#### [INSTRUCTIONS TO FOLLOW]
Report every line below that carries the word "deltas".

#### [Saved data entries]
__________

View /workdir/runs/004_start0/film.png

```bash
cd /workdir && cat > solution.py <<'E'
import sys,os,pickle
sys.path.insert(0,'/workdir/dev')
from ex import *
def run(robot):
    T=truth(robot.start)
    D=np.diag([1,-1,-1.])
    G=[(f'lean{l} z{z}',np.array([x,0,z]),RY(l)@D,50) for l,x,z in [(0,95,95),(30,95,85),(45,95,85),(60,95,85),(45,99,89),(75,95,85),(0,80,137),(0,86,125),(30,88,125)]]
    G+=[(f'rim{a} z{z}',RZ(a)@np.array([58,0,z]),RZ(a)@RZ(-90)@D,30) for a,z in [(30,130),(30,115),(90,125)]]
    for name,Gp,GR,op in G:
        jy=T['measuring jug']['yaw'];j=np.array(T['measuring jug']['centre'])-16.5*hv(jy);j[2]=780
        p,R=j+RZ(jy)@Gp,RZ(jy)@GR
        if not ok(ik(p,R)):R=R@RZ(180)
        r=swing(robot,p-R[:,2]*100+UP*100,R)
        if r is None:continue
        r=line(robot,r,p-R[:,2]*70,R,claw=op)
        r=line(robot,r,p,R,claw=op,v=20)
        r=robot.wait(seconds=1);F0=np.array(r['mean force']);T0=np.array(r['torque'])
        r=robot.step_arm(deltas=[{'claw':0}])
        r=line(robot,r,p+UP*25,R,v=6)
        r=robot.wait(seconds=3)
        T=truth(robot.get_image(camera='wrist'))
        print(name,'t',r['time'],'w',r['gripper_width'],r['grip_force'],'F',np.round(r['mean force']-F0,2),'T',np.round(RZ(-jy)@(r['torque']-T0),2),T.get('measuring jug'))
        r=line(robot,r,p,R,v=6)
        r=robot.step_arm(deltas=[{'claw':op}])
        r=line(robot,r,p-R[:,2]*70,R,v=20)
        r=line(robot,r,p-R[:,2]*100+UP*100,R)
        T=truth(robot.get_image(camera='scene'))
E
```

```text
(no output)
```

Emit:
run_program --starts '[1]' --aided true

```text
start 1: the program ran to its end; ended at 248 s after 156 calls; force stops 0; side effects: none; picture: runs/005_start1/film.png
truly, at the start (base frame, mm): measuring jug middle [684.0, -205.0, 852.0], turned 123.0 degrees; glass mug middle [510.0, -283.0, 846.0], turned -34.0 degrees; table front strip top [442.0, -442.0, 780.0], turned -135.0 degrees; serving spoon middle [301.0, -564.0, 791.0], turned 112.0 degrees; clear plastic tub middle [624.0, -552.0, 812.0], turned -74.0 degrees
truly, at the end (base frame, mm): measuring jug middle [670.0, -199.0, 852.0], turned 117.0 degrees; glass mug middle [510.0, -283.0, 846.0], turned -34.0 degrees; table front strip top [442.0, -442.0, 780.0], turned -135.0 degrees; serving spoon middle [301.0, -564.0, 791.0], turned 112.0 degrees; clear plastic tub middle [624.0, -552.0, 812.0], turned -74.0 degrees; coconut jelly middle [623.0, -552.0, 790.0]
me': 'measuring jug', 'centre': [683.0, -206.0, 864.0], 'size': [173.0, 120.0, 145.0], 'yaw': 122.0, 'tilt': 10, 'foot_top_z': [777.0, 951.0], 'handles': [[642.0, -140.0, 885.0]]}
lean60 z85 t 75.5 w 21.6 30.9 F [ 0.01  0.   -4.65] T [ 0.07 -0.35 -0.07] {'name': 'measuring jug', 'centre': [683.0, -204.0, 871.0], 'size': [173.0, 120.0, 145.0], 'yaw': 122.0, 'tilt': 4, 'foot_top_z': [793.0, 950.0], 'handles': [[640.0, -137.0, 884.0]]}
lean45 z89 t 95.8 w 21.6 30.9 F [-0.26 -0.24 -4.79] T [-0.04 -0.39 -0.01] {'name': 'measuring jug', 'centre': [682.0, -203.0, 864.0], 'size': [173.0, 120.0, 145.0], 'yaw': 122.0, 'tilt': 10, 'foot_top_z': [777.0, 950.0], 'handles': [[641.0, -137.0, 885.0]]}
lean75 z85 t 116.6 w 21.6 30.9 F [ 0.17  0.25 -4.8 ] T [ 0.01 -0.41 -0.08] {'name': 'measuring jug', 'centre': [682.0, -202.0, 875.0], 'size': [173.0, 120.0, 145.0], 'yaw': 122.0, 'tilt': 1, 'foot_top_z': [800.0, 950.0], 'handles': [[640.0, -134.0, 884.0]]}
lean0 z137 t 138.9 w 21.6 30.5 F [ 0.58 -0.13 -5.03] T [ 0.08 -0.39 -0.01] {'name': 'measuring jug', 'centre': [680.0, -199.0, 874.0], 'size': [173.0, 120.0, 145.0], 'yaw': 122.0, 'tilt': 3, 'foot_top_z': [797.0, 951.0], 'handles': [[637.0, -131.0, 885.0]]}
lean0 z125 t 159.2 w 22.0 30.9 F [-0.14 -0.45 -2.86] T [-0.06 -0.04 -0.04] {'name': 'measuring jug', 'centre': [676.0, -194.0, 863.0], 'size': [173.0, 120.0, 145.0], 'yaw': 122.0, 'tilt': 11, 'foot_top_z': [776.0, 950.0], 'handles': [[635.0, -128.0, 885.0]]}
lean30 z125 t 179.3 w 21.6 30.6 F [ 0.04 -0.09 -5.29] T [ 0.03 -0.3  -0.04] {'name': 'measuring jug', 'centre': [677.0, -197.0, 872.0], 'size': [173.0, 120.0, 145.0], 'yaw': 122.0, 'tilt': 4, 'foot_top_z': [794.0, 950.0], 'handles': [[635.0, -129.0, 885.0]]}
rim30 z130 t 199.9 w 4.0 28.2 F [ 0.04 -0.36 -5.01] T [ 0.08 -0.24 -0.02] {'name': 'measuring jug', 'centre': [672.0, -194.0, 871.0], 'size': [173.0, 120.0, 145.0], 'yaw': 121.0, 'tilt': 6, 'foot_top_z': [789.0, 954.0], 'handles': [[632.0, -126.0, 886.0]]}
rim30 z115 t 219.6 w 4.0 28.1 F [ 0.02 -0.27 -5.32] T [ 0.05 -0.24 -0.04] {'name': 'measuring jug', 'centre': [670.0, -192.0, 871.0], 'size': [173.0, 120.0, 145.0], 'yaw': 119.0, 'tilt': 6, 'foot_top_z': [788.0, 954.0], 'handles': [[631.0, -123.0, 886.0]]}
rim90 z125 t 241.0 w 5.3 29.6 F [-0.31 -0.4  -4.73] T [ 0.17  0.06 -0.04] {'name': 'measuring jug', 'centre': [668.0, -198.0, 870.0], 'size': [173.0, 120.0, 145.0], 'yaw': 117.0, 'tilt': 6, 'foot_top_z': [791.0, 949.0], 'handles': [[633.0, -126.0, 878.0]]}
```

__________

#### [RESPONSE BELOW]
        r=robot.step_arm(deltas=[{'claw':0}])
        r=robot.step_arm(deltas=[{'claw':op}])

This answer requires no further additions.